Krankenhausversorgende Apotheken sollten innerhalb einer Stunde das Krankenhaus beliefern können. Dies hat das Bundesverwaltungsgerichts (BVerwG) in Leipzig entscheiden. In den jetzt vorliegenden Urteilsgrünen erklären die Richter, warum eine unverzügliche Versorgung aus ihrer Sicht so wichtig ist.

In dem Streitfall wollte eine Apotheke ein Bremer Krankenhaus in 216 Kilometer Entfernung beliefern. Die zuständige Behörde hatte dies untersagt, dagegen hatte die Apotheke geklagt. Das BVerwG hatte der Behörde im Juli recht gegeben.

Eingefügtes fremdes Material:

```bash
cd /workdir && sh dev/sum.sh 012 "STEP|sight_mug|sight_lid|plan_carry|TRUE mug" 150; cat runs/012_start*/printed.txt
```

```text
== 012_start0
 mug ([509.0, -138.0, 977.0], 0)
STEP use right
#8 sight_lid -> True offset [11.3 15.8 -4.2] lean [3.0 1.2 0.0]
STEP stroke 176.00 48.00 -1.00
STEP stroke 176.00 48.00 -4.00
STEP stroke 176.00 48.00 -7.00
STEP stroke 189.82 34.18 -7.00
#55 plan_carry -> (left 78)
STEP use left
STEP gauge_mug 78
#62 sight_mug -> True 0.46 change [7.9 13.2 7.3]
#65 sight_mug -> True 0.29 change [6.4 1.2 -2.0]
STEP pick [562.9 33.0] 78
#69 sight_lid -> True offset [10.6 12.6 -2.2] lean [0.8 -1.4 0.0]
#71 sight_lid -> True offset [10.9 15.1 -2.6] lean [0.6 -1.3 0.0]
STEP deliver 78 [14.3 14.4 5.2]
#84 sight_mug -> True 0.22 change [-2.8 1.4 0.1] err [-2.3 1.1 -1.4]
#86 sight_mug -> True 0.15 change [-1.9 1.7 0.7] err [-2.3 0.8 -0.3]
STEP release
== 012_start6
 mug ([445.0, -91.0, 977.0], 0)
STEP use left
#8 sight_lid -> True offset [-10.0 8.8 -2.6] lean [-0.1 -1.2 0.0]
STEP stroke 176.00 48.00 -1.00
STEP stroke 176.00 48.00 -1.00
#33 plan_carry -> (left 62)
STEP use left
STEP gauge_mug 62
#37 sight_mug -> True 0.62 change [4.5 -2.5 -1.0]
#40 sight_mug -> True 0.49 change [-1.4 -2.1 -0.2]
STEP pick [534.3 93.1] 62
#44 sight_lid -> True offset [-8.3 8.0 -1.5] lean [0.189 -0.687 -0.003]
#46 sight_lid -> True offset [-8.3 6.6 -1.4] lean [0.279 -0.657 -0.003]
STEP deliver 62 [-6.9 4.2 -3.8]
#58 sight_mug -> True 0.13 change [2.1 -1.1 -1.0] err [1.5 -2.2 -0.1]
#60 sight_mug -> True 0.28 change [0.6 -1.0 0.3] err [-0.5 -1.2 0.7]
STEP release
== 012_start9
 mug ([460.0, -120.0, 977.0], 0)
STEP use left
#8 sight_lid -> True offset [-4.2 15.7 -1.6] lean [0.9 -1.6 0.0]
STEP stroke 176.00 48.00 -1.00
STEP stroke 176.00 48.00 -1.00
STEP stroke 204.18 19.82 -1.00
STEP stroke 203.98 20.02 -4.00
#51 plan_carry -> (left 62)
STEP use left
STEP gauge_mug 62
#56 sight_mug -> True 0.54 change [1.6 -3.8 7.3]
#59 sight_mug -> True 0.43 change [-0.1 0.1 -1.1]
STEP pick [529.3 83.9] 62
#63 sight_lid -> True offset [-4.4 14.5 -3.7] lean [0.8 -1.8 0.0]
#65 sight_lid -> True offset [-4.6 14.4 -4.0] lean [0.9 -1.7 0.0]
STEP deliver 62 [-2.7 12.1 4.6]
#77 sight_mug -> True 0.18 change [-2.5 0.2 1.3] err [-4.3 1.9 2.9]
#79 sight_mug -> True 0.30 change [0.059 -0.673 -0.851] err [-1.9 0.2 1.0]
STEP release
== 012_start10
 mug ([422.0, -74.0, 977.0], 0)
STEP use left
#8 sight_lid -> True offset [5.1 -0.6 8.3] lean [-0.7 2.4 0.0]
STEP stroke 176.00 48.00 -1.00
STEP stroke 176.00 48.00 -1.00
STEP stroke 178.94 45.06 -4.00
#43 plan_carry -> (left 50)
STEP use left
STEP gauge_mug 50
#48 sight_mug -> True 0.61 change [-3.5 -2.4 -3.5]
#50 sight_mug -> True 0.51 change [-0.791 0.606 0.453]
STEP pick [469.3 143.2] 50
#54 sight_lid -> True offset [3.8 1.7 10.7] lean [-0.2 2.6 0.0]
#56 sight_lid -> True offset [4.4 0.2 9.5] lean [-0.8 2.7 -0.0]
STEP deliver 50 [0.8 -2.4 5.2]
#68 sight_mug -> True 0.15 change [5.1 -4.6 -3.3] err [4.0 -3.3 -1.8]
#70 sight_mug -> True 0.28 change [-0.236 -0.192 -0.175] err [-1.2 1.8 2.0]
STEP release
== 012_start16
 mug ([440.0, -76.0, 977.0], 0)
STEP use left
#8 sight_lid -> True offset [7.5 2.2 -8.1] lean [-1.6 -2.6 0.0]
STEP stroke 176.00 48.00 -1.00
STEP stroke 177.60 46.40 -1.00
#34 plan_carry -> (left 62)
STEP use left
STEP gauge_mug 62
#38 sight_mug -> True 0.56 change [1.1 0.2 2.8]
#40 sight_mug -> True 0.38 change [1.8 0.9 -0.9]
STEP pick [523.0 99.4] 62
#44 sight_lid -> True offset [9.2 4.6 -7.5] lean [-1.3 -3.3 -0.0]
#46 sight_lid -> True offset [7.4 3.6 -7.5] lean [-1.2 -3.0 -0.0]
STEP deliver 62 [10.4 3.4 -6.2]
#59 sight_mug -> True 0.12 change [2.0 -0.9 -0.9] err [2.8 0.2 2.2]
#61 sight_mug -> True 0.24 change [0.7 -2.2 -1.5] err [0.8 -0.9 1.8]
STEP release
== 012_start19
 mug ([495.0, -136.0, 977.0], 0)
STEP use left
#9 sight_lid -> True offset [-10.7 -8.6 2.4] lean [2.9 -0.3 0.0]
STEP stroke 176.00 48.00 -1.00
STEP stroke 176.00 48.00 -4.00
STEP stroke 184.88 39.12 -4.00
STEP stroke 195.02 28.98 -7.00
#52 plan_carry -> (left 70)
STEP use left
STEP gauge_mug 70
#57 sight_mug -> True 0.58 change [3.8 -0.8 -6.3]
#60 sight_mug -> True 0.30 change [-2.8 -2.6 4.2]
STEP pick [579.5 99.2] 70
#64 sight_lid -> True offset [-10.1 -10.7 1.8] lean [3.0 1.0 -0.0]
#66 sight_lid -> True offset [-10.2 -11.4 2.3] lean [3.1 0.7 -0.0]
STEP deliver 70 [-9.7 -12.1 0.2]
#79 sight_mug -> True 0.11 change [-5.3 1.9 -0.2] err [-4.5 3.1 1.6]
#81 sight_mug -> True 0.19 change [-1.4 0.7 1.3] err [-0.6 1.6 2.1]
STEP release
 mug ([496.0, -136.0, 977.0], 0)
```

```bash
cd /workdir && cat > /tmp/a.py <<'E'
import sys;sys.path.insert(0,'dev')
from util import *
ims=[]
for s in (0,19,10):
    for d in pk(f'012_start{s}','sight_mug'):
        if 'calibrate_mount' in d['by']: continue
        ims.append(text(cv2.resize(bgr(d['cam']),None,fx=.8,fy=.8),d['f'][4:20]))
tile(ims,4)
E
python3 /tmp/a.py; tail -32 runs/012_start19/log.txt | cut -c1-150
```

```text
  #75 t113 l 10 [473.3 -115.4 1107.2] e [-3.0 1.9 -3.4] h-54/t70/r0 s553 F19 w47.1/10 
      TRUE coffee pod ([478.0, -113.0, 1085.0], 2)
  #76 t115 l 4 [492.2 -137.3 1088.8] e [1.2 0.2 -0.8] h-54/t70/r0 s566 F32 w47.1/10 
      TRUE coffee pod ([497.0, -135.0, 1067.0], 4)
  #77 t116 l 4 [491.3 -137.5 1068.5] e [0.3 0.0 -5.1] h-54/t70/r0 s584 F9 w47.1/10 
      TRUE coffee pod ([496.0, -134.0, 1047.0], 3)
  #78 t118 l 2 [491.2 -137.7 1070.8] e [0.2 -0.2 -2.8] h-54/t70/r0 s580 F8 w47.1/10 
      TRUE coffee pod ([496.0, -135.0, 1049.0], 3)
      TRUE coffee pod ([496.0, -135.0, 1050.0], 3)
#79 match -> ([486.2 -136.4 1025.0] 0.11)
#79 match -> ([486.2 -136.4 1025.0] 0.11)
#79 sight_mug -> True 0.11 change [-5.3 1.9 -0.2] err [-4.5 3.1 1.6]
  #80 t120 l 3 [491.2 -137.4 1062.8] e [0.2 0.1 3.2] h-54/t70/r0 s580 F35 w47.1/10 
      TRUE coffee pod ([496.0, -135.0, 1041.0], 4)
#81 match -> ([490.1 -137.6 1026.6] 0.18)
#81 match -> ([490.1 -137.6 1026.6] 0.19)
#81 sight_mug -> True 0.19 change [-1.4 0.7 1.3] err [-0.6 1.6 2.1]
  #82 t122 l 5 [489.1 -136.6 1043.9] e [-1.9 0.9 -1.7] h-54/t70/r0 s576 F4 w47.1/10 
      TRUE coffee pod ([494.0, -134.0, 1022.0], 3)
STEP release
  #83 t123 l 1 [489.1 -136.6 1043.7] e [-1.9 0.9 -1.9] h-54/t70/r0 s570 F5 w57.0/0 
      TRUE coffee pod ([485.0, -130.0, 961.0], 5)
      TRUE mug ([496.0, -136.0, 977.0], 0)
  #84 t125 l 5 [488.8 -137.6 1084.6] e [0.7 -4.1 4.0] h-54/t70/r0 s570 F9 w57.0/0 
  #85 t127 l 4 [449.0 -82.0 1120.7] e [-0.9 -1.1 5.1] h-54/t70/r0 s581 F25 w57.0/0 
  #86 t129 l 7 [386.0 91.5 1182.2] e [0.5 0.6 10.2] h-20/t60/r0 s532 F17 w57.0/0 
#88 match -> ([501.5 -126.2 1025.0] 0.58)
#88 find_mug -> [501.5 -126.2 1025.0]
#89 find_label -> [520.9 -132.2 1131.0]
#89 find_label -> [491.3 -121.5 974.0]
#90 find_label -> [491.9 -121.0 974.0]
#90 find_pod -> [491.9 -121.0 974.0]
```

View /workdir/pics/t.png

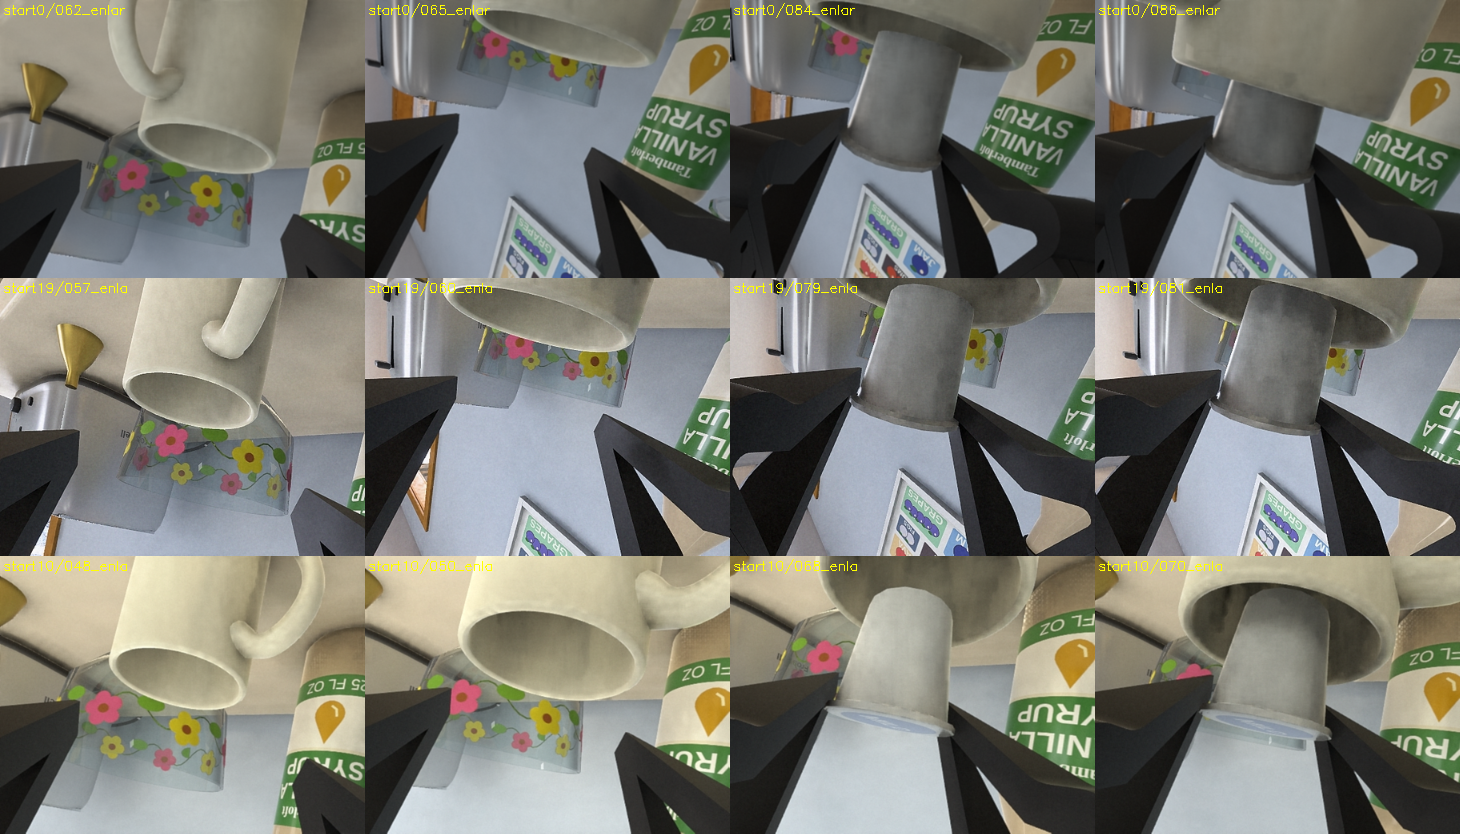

Laut der Urteilsbegründung kann eine maximale Belieferungszeit von einer Stunde als „praktikabler Anhaltspunkt“ gesehen werden. Im vorliegenden Fall war die Distanz in Verbindung mit der stauanfälligen Autobahn aus Sicht der Leipziger Richter jedoch zu groß.

Ein Notfalldepot sei keine Alternative zu einer zeitnahen Versorgung. Dies könne nicht jeden kurzfristigen Bedarf sicherstellen, heißt es in der Begründung. Denn ein unerwarteter Mehrbedarf, ein versehentlicher Fehlbestand oder eine eingeschränkte Lagerfähigkeit könne trotzdem zu einem unerwarteten Arzneimittelbedarf führen.

Das Gericht schließt sich mit der Zeitvorgabe den Empfehlungen der Bundesapothekerkammer (BAK) sowie des Bundesverbands Deutscher Krankenhausapotheker (ADKA) und des Bundesverbands der klinik- und heimversorgender Apotheken (BVKA) an. Diese Vorgaben bieten laut Gericht einen praktikablen Anhaltspunkt.